AI Visibility Audit · Fine Dining Series

New York City
Fine Dining Audit

The most AI-contested fine dining market in the country — and what drives it

Published May 2026
Platforms Claude · ChatGPT · Gemini · Perplexity
Prompts Run 50 prompts · 5 clusters · 2× averaged
Location New York, NY

Key Findings

Methodology: Queries were run via API across Claude, ChatGPT, Gemini, and Perplexity — not consumer web interfaces. API responses reflect static training data; consumer-facing products may return different results due to live web access. Each prompt was run twice and results averaged to reduce single-run variance. Brand mentions were extracted using named entity recognition. Results represent baseline AI visibility — the floor, not the ceiling.
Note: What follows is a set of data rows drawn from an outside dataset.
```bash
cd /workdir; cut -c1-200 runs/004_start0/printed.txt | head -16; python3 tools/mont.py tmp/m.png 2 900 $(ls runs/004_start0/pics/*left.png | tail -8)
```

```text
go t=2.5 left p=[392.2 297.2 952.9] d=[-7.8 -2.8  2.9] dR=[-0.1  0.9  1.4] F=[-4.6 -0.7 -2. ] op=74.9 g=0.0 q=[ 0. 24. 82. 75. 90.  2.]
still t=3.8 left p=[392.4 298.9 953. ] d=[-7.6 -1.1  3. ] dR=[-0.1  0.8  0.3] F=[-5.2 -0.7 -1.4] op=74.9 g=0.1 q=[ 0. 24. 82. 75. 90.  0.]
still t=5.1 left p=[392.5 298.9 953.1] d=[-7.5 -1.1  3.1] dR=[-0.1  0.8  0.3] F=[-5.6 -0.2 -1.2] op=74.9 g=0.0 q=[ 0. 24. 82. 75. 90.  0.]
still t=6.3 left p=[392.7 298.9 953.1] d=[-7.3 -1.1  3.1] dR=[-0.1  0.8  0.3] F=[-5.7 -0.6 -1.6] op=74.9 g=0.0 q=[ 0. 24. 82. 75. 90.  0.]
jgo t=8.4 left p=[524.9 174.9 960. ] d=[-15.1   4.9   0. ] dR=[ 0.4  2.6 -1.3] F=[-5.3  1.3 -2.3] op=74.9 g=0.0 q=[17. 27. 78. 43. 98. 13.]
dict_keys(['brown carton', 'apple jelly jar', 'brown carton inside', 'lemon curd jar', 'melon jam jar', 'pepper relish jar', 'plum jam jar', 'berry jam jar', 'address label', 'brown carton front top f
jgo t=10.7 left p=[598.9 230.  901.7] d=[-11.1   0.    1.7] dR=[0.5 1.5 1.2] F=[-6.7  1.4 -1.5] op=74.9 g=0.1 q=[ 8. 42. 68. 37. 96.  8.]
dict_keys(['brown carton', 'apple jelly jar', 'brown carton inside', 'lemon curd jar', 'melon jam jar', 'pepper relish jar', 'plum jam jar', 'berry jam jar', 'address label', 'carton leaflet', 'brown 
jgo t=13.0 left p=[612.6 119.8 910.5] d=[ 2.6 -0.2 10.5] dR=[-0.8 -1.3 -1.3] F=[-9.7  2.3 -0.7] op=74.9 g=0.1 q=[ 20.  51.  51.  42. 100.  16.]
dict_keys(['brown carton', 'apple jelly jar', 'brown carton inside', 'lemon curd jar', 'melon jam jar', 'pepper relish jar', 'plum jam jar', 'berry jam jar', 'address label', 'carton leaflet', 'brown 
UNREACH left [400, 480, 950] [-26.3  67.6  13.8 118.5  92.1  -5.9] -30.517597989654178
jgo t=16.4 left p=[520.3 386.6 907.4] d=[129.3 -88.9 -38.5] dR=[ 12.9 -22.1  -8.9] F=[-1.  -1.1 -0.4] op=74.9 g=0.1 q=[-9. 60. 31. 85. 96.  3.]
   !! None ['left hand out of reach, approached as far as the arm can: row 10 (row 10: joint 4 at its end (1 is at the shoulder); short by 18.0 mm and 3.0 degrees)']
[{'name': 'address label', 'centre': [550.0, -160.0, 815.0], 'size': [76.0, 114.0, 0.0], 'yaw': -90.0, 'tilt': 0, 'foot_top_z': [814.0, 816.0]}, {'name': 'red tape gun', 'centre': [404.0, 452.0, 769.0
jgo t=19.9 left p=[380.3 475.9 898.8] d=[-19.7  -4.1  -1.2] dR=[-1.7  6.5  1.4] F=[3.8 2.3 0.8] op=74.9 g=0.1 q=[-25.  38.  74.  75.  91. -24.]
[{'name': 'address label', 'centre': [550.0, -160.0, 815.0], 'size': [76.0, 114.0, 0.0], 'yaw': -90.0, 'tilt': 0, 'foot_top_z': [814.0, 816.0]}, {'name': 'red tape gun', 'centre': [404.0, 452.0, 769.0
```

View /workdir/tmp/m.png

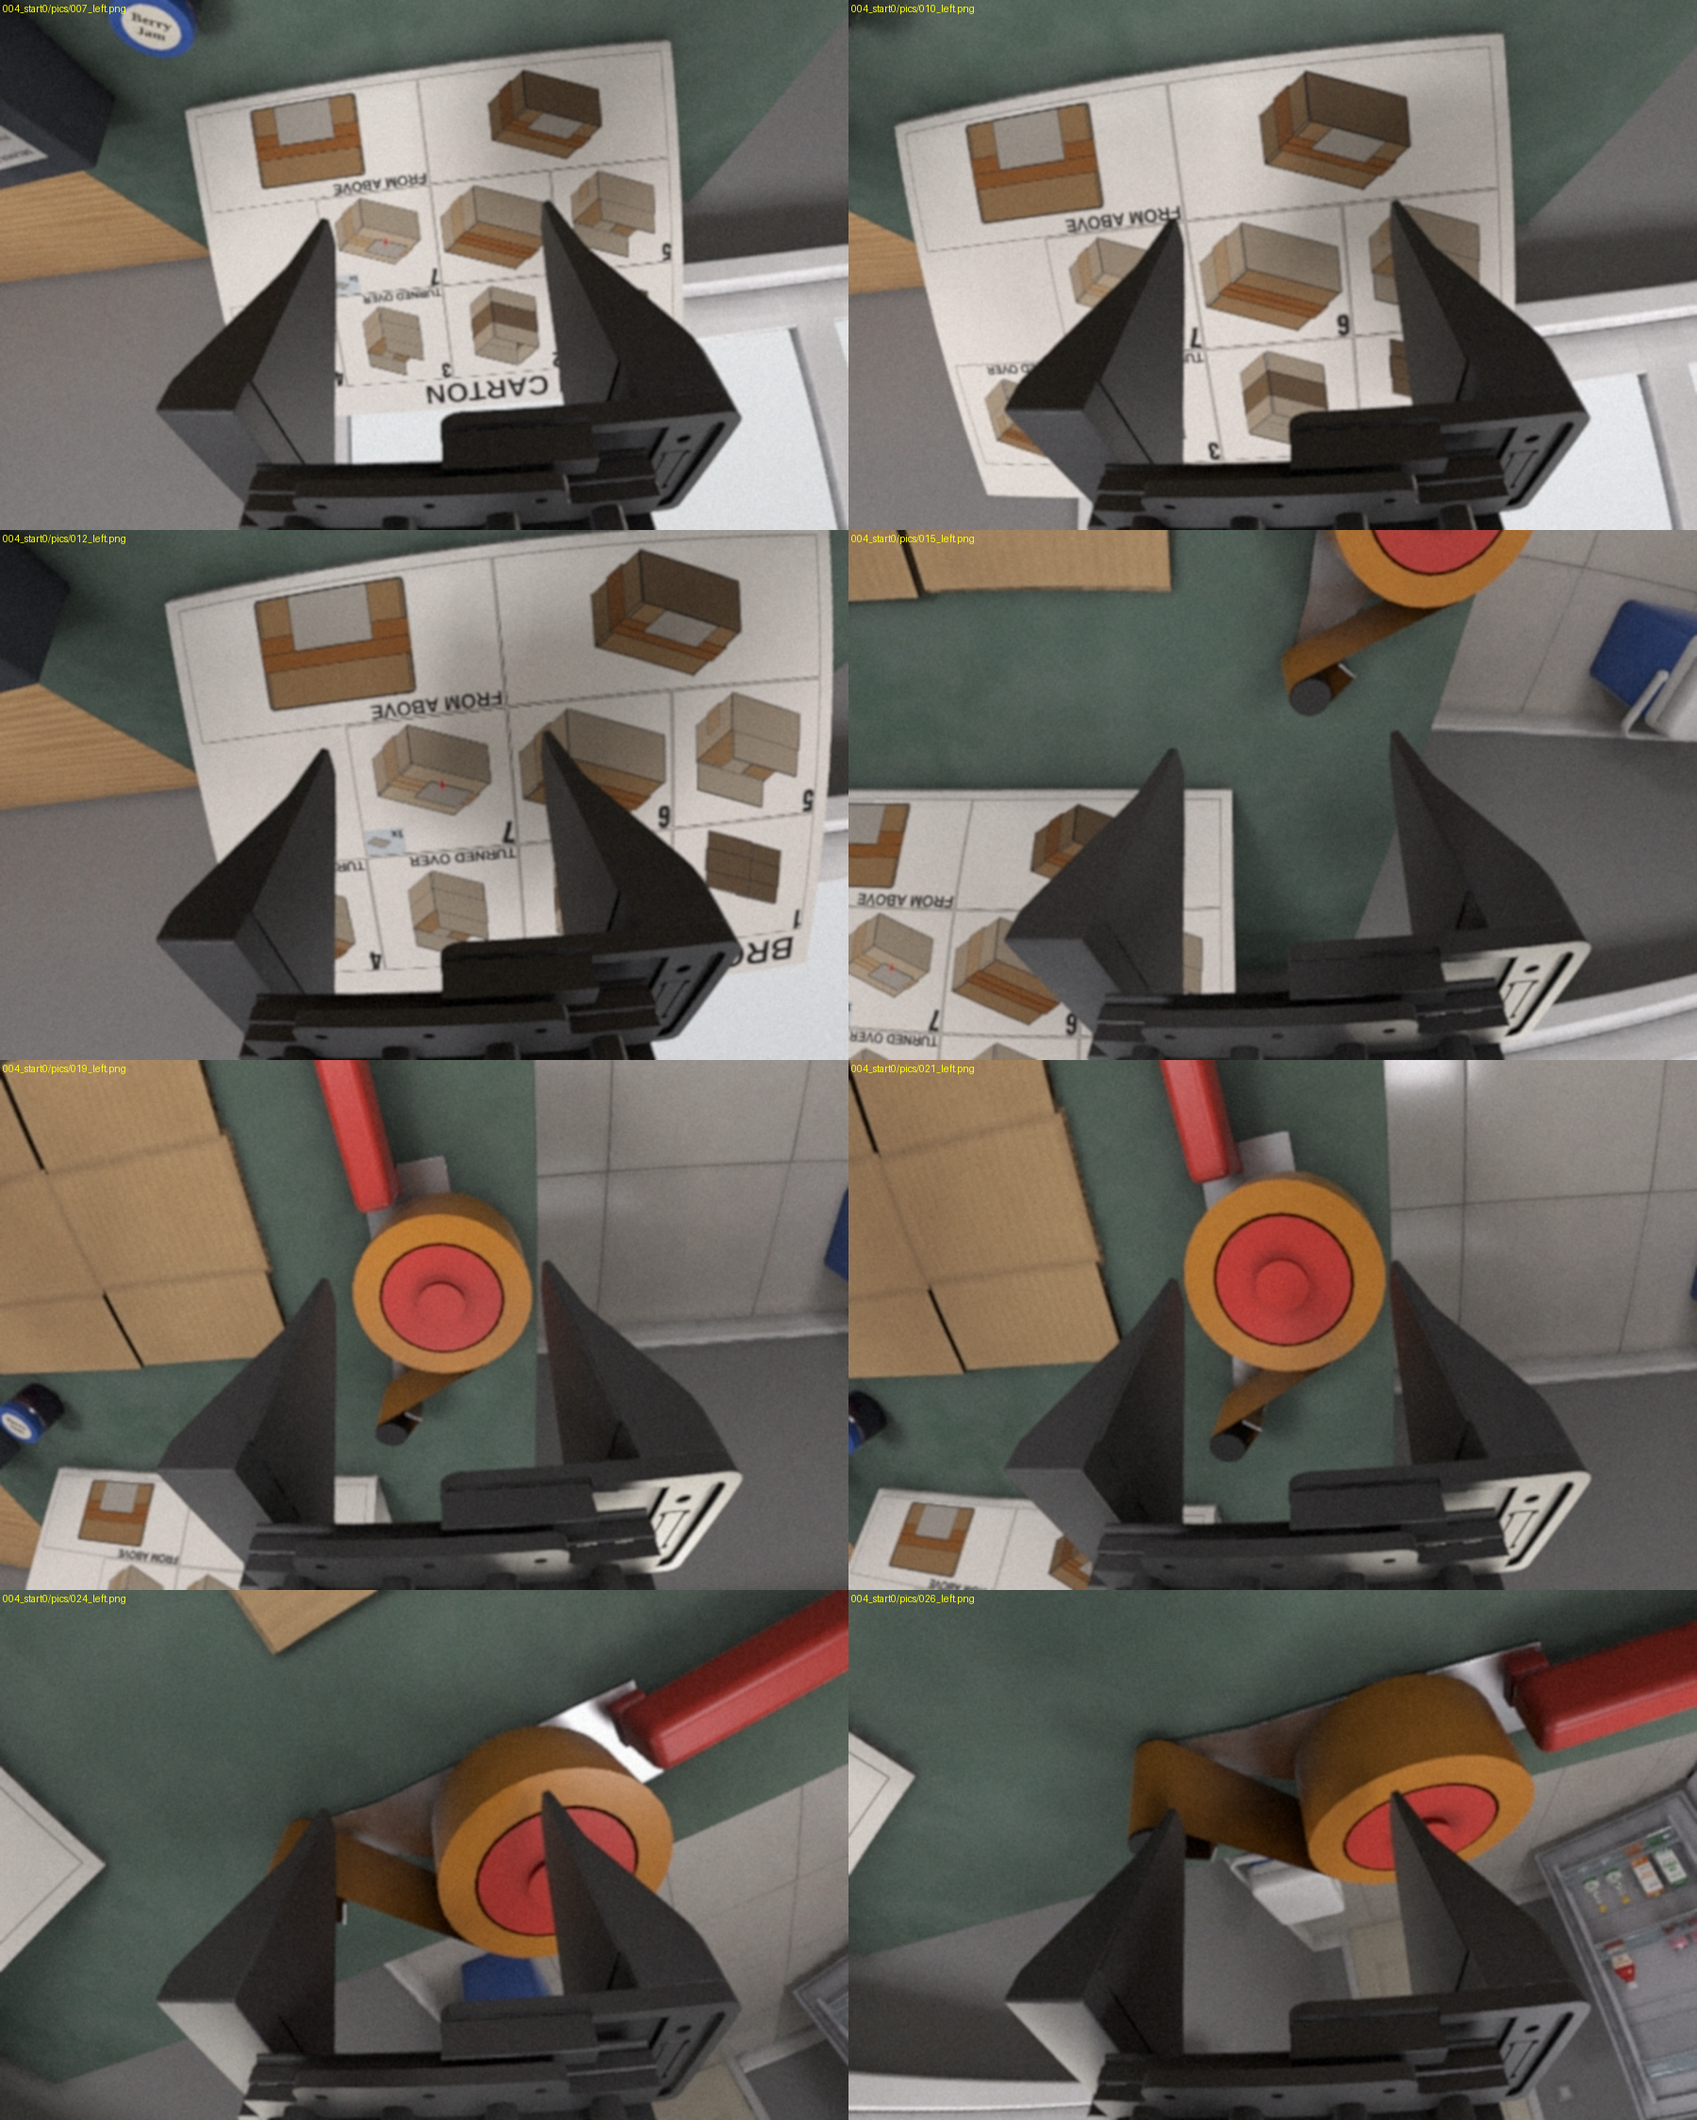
Entity normalization: Raw NER extraction produced over 1,000 brand variants. Multi-location brands collapsed to primary entity; variant spellings unified; imprint names resolved to canonical restaurant names. Publications, reservation platforms, event venues, and hospitality holding companies excluded from rankings. Market context: 50 prompts returned mentions of over 600 distinct establishments — the largest brand set of any audit in this series.

Platform Divergence —
Top 20 Restaurants

New York City is the most AI-contested fine dining market in the country. The concentration at the top is steep — and the gap between those brands and the rest of the field widens on purchase-intent queries. Across all four platforms, AI visibility is determined less by reputation than by how precisely and repeatedly a restaurant's defining characteristics are described in indexed content.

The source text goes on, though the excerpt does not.